Dear Amanda Waldroupe, You mean our legislators after careful attention to testimony have decided that the way Oregonians have been doing things for centuries is fine to continue? I support mothers and families right to choose where how and with whom to give birth. Criminalizing midwifery is not a step forward, thank you very much.
Pushing midwives underground or out would be a poor outcome.
Already, women choose to give birth without attendants. Putting barriers in the way of attended birth is not going to make better outcomes.
People wanting to regulate things need to look forthrightly in a direction of supporting consumers as the free agents that they are, in practice.

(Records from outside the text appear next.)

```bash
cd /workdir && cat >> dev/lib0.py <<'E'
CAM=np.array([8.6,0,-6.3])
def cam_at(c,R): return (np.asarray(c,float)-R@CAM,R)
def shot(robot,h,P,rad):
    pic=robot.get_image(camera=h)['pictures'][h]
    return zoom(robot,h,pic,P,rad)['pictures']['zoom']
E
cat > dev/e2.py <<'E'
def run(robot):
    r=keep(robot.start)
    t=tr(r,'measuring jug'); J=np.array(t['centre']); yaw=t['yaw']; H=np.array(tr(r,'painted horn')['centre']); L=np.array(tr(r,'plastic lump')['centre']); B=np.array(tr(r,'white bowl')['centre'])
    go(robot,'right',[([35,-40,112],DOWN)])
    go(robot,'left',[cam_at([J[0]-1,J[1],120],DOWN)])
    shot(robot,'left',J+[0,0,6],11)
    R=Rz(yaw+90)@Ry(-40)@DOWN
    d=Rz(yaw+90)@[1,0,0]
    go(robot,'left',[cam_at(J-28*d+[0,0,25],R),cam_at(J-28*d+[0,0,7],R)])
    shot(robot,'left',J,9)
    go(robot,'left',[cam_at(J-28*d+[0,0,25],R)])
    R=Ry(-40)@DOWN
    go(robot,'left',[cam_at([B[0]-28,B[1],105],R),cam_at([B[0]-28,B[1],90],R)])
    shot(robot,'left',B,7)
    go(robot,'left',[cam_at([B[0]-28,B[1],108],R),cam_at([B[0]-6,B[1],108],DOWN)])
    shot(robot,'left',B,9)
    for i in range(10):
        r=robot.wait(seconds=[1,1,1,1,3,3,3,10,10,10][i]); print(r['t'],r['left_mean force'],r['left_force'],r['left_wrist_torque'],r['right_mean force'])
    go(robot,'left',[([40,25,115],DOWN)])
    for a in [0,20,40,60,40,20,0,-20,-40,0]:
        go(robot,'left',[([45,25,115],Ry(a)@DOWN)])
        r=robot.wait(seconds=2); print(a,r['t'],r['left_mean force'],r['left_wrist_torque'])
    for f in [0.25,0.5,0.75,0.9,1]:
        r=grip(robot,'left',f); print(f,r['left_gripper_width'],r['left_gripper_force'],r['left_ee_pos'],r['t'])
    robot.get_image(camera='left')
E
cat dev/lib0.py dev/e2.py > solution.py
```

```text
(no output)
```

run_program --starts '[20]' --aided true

Iatrogenic risks of added stress or exposure to unfamiliar surroundings and germs must be considered as part of the whole picture regarding childbirth.
It needs to be legal for women to decide what risks are the most serious for them from their individual perspectives. Fear and worry can interfere with labor, and this is not a minor consideration.
Adopting this outlook will trigger in-patient facilities to jazz up their customer service. This was one of the outcomes of the hippy/home-birth phenomenon of the 70's and 80's.
Childbirth is not a pathological process. An inclusive attitude, as opposed to a punitive attitude, can distinguish Oregon from other places. People used to fly to Colorado to give birth with Dr. Bradley, whose Husband-Coached Childbirth was a ground-breaking book. I do not know if Colorado is still on that edge, but Oregon can choose to be famous for honoring the choices women make concerning such a private matter.